Tanner, então, muda a dinâmica de sua obra a partir de certo ponto. Nessa epifania mencionada, contida nos movimentos do personagem, Charles se permite fugir daquela lógica, da dinâmica social em que ele é fatalmente opressor, no momento mais importante da história do seu empreendimento. Na busca por um estabelecimento mais democrático, participativo, com os trabalhadores tendo voz ativa, conclui que romper com essa lógica é difícil. A expectativa da sociedade, reproduzida por quem detém a força de trabalho, é a de ser conduzido, não ter responsabilidades porque não se beneficia dos acertos (e, sem dúvida, será prejudicado pelos erros).
O protagonista segue outro rumo, parte para uma imersão anônima sobre o proletariado. De início, carrega consigo prerrogativas, como a hospedagem em um hotel. Aos poucos, Dé enxerga que a experiência não será completa se ele não se permitir. O mesmo podemos dizer da forma como Tanner produzirá suas imagens. Dialogando com a estética que se ergue nos anos 1960 em vários pontos do planeta (recepcionada na visão eurocêntrica com a nouvelle vague), ele ocupa a cidade, traz um olhar moderno – e documental. Se relaciona com um casal que materializa a ideia de viver sem amarras, quase como um experimento.
Então, entram em cena Adeline, vivida por Marie-Clair Dufou e Paul, interpretado por Marcel Robert. Neste ponto, a história construída pelo diretor e roteirista soa bem mais contemporânea do que as representações de mais de cinquenta anos aparentam ser. Traz questão como todos serem um pouco empresários e critica diretamente os rentistas. Abordagens que unem a precarização do emprego e o desrespeito por quem produz.

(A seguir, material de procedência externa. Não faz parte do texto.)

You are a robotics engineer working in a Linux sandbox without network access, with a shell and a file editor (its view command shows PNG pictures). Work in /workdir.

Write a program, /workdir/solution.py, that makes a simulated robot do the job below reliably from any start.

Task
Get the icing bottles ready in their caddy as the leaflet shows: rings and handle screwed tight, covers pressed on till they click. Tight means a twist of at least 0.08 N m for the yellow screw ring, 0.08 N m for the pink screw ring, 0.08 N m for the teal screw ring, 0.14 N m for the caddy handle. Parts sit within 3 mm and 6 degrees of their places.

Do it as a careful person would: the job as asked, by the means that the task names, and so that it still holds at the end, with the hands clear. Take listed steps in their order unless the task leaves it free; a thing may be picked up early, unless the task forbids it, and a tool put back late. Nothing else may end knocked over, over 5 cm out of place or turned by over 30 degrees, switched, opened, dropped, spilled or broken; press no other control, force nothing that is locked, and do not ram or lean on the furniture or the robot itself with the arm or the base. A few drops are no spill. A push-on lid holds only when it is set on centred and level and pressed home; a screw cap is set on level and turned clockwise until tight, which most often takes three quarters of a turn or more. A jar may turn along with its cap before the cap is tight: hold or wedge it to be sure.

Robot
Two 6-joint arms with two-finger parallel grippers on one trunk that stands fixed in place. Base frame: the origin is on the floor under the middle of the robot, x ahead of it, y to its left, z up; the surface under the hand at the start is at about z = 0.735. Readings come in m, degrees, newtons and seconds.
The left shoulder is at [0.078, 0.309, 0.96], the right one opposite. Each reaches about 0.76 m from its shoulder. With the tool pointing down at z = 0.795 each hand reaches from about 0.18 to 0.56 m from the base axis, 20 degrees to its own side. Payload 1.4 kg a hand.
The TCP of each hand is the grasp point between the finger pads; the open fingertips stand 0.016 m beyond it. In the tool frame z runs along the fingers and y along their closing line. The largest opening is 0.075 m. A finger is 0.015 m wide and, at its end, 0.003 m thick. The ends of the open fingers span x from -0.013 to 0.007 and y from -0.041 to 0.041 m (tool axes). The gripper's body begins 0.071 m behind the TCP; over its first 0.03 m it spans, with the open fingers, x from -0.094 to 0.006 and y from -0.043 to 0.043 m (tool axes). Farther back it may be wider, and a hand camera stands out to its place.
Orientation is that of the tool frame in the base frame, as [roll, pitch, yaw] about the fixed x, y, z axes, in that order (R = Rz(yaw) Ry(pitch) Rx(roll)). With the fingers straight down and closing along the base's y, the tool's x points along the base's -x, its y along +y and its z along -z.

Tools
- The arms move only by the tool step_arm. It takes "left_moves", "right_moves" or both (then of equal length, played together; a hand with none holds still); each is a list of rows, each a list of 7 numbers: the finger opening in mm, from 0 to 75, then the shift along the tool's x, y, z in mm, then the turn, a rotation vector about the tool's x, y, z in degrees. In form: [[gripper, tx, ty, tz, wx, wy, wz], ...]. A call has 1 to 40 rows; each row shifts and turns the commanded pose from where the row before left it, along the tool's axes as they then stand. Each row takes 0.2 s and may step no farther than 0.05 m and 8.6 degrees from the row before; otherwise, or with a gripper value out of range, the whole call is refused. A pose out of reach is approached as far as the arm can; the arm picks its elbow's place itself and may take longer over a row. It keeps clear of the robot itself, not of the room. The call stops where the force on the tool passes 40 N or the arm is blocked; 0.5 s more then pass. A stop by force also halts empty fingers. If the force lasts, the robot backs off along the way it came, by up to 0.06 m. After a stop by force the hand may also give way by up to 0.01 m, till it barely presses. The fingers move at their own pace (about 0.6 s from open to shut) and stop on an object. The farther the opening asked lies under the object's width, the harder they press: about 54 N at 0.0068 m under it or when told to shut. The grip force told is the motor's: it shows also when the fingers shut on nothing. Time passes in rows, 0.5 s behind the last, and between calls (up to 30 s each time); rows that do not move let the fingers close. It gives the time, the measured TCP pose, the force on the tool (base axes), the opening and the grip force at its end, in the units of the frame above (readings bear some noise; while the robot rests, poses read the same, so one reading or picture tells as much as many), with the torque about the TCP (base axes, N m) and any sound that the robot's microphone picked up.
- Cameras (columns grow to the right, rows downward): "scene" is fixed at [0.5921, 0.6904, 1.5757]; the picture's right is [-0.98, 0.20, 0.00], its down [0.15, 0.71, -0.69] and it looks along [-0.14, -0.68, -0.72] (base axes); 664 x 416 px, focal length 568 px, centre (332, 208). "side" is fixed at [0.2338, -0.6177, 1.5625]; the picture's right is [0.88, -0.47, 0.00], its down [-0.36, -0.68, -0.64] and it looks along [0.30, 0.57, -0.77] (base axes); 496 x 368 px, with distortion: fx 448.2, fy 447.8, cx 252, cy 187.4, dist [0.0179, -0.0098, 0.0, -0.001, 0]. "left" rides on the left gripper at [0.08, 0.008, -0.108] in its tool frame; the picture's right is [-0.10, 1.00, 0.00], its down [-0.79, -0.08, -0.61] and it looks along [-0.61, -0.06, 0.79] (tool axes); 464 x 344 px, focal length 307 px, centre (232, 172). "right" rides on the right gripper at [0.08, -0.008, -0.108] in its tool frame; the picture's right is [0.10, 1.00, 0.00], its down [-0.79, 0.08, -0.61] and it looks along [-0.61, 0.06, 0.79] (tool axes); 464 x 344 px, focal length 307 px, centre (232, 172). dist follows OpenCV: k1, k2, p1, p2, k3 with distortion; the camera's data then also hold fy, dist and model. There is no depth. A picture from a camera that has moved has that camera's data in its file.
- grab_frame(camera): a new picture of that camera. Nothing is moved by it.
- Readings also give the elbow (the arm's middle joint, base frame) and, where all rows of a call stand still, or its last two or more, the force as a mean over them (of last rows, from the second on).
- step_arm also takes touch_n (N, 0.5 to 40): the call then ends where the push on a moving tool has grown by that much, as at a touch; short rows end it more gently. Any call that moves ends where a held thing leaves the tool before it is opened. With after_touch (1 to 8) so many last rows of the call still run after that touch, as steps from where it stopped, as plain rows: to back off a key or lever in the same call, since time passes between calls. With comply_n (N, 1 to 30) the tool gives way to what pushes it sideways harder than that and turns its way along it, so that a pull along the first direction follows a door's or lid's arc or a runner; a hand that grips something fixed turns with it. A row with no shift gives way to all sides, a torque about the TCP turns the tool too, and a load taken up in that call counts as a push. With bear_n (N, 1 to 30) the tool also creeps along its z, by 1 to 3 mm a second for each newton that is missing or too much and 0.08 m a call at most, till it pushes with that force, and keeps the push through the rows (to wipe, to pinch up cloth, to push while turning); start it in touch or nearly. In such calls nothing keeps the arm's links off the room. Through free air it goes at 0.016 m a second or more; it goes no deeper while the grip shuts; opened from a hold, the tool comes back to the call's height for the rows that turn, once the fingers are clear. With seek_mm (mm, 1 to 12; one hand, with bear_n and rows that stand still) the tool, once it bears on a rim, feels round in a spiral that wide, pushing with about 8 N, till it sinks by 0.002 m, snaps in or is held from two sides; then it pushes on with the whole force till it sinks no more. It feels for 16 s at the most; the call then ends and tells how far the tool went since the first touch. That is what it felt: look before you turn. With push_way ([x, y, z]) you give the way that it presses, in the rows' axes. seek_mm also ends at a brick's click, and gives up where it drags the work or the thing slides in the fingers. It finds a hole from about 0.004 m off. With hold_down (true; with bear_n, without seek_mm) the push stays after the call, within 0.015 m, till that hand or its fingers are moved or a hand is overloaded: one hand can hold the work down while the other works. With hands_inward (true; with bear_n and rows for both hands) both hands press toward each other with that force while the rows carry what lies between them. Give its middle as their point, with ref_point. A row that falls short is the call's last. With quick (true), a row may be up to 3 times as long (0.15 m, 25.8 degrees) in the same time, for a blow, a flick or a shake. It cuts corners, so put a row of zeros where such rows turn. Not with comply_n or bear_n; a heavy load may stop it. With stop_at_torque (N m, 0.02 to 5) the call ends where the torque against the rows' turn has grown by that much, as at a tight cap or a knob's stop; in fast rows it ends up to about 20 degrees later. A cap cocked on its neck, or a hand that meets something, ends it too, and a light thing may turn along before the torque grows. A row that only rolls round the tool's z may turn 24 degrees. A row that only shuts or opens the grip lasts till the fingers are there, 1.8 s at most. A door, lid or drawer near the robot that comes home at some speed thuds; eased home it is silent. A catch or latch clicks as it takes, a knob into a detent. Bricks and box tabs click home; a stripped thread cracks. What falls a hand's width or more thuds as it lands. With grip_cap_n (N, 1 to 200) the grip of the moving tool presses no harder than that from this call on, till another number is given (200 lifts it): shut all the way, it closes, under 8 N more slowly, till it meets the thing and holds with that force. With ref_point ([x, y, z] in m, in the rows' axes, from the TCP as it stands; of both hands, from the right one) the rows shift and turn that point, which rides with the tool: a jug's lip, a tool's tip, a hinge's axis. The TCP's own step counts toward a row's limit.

É a velha conclusão de que a roda da sociedade gira e estamos há décadas repetindo um processo de tentativa e erro que só nos torna cada vez piores. Mais adiante, a outra produção de Alain assistida e presente na mostra do Belas Artes é bem menos brilhante. Leva o experimentalismo para uma seara de exotismo e feitichismo. Não podemos afirmar que sua forma de pensar o Cinema envelheceu mal, posto que coerente com boa parte dos realizadores que viveram seu auge criativo na década de 1960.
Por fim, a parte final de “O Último a Rir” tira certo impacto de todas as provocações inseridas, na maneira pela qual filmes assim atiravam referências em uma migração para diálogos expositivos quando a cabeça do espectador fervia com alegorias políticas arrebatadoras na época. Hoje soa até um pouco inocente evocar Walter Benjamin quando o que envolvia o público era o machucado nas mãos de Paul – que tiraria sua força de trabalho e todas as consequências do período de inatividade. Uma dor específica, que Charles enquanto patrão não conseguirá jamais reproduzir.